C’est vrai que c’était beau, comme ton texte et ta bite. Tu oublies simplement de préciser que les flat liners à partir de la 70 ème on les a enchaînés. Une pinte / un flat liner.
Ma soirée d’après a été assez simple. J’avais rencdez vous avec madame et un couple d’amis. Je leur ai dit que je les aimés, puis je me suis endormi devant mon verre de rosé, puis madame m’a mis dans un taxi. J’aurai duré une heure post coïtum FA CUP/
C’est beau.
C’est très, très beau.
Je crois que bon, le Père Fidalbion confond pléonasme et euphémisme
@Kafkaien : Je crois que bon, putain t’as raison. La honte. Merci d’avoir relevé.
En fait le Minority Report c’est un des trois precogs, Tom Cruise c’est le flic.
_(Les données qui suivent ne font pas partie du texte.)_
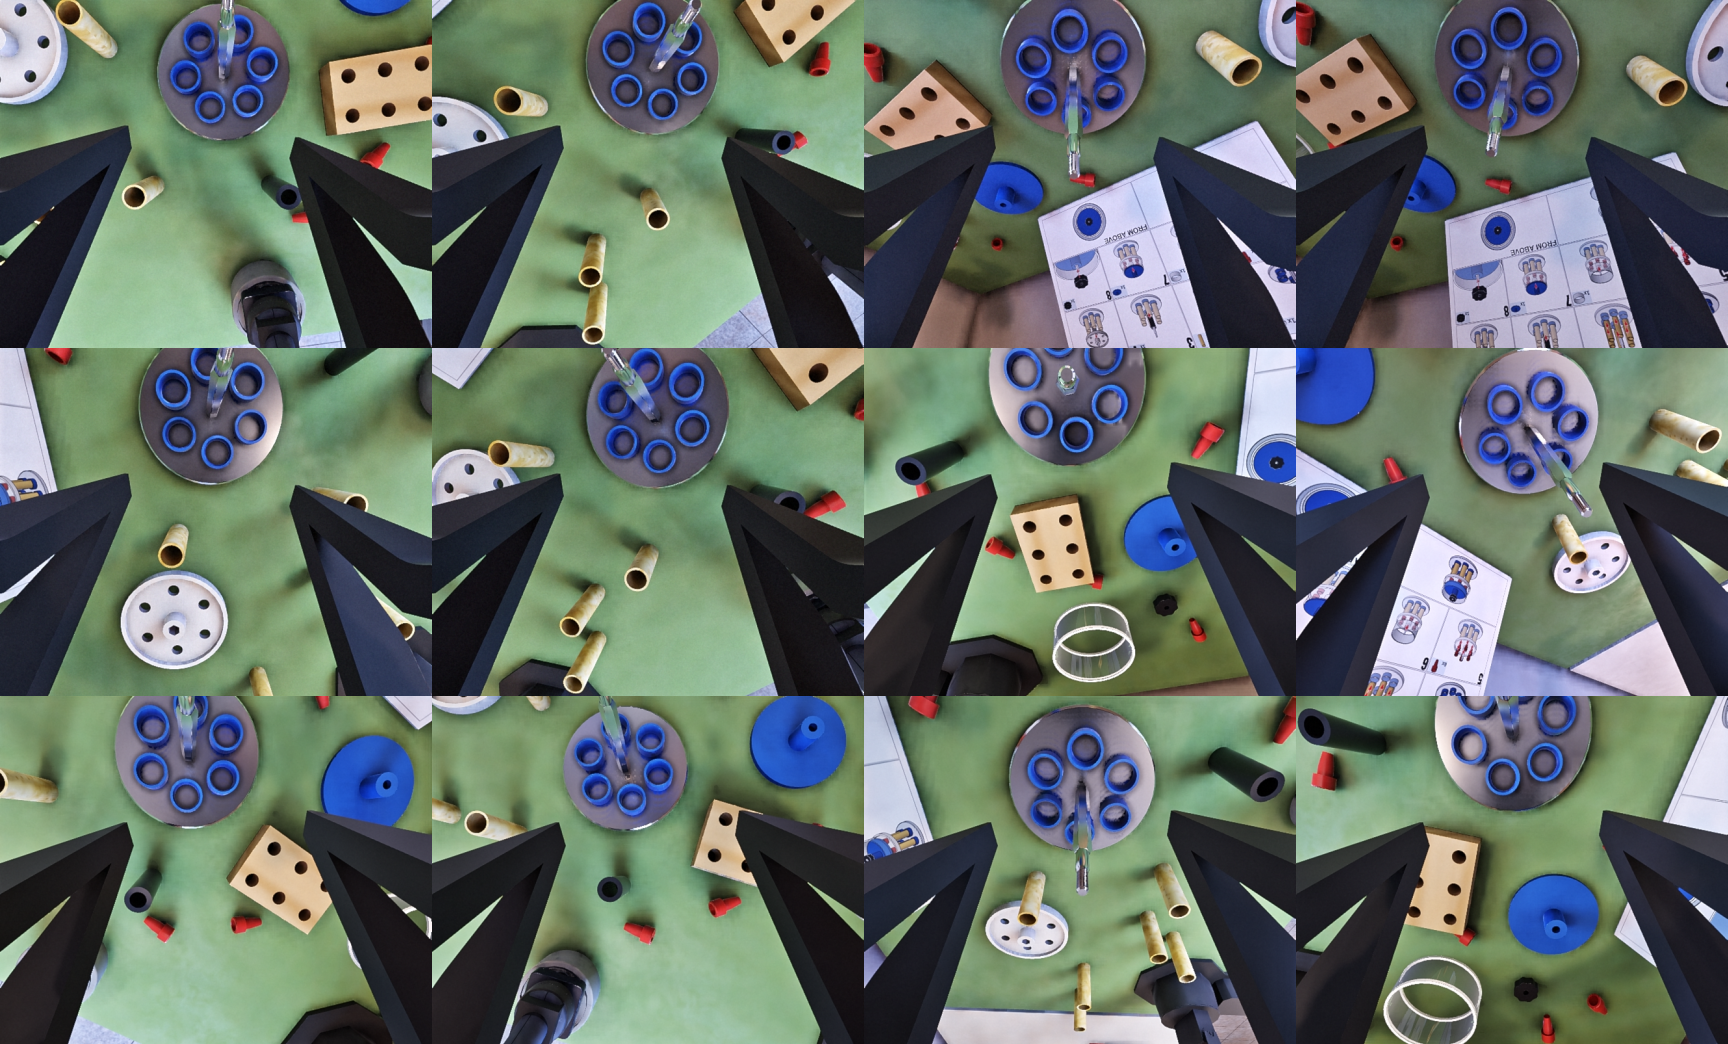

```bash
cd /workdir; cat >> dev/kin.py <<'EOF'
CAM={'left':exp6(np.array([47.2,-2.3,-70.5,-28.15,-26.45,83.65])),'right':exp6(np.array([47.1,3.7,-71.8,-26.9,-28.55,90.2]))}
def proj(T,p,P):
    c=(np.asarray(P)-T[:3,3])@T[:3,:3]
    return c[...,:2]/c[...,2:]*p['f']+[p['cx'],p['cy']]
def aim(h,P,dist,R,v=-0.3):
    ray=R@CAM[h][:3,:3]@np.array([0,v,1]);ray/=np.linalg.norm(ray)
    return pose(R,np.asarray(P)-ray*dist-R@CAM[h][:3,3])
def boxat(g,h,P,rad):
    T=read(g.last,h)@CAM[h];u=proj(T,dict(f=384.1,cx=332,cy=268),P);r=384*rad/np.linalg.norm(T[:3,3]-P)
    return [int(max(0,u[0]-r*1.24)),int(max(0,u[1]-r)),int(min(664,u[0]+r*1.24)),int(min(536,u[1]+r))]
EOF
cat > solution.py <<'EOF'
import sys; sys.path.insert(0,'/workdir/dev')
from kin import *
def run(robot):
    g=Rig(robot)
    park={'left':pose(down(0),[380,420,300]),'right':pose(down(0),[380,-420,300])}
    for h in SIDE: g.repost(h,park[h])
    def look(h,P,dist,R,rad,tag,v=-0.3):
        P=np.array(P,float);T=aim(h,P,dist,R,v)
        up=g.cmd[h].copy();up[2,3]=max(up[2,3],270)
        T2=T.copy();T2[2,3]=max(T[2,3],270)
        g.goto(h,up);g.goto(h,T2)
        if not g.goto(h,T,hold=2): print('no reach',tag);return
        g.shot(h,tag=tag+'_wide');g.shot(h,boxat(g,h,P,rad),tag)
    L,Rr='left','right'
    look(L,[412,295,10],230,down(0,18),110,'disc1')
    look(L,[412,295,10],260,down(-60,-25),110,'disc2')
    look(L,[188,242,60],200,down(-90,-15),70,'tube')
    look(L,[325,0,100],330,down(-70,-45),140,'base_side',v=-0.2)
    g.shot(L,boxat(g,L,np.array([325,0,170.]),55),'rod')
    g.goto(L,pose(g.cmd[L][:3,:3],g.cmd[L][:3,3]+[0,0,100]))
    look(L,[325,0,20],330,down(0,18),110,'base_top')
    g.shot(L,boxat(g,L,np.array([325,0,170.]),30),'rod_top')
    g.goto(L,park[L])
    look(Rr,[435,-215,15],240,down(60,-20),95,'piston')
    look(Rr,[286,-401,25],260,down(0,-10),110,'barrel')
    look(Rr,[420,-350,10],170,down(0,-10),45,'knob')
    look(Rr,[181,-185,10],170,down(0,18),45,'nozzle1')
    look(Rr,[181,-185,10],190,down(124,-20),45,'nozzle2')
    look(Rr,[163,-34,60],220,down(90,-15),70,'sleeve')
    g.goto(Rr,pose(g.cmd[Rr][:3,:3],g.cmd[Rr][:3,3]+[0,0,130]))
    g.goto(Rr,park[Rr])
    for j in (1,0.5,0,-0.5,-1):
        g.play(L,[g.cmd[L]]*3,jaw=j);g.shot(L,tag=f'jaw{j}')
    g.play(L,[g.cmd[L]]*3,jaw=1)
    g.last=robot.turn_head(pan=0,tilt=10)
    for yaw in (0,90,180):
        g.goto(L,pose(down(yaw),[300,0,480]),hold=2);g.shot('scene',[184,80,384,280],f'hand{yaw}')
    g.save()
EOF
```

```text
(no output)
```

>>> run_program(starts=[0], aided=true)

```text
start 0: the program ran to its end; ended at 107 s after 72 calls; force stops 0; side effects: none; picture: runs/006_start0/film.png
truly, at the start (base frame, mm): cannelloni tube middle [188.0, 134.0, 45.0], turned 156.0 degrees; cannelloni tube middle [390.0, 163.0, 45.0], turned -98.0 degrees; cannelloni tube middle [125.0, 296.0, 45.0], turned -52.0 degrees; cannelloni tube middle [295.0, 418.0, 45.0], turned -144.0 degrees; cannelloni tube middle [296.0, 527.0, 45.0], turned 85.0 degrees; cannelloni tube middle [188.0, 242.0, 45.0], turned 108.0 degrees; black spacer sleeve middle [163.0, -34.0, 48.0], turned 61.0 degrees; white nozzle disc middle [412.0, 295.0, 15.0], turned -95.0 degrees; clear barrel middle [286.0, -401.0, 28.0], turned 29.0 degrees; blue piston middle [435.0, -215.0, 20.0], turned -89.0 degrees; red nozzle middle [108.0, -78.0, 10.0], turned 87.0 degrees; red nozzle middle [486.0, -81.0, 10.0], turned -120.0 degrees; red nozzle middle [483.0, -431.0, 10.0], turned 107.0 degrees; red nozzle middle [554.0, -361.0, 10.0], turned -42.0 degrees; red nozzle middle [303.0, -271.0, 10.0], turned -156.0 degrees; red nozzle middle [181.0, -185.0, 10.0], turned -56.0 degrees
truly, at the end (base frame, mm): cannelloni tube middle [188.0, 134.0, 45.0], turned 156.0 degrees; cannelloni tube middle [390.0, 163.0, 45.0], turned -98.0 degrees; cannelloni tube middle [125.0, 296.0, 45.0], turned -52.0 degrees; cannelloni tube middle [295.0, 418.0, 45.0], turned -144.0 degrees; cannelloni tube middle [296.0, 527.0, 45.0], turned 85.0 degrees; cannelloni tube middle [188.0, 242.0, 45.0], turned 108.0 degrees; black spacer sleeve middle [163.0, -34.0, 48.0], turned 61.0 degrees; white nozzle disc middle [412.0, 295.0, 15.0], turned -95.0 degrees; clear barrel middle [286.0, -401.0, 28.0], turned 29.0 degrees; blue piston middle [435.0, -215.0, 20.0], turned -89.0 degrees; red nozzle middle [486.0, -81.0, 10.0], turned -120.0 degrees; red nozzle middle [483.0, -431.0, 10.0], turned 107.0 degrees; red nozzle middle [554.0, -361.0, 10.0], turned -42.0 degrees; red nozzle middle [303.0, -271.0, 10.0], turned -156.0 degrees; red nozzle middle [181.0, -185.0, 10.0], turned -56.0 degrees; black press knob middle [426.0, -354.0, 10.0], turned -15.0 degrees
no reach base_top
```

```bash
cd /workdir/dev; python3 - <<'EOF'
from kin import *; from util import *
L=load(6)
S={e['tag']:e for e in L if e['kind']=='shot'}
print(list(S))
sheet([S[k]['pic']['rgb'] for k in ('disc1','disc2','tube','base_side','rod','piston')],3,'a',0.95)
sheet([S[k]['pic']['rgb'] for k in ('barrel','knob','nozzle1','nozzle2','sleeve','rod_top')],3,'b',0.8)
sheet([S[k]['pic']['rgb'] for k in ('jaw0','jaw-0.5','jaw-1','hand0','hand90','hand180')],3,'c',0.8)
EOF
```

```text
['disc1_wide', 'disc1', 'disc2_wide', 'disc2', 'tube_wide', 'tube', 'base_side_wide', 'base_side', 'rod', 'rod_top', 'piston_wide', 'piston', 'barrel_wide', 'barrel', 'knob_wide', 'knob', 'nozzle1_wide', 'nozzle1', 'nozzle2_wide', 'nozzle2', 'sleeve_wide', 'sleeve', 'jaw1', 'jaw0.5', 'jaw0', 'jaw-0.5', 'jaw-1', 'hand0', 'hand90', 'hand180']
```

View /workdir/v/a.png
Sinon, merci pour le tuyau, je vais noter qu’il faut jamais se promener avec Bourrepif, une poisse pareille c’est pas permis. En même temps, c’est Bourrepif, tu te dis automatiquement que si quelqu’un doit en prendre, c’est lui.
Géranal, l’hopital.
snif
Que d’émotions, sympa de lire ça un mois après, l’effet n’en est que plus important.
Faudra revenir faire ça à Brest, ils vont augmenter le nombre de cellule de dégrisement
Ahlala quel souvenir. Je regrette juste de ne pas avoir pu faire la fin avec vous, ça partait bien. Et avec le final qu’il y a eu, on aurait fêté ça dignement.
Bref, même 1 mois après, ça le fait toujours. Vivement le prochain trophée qu’on puisse encore fêter ça.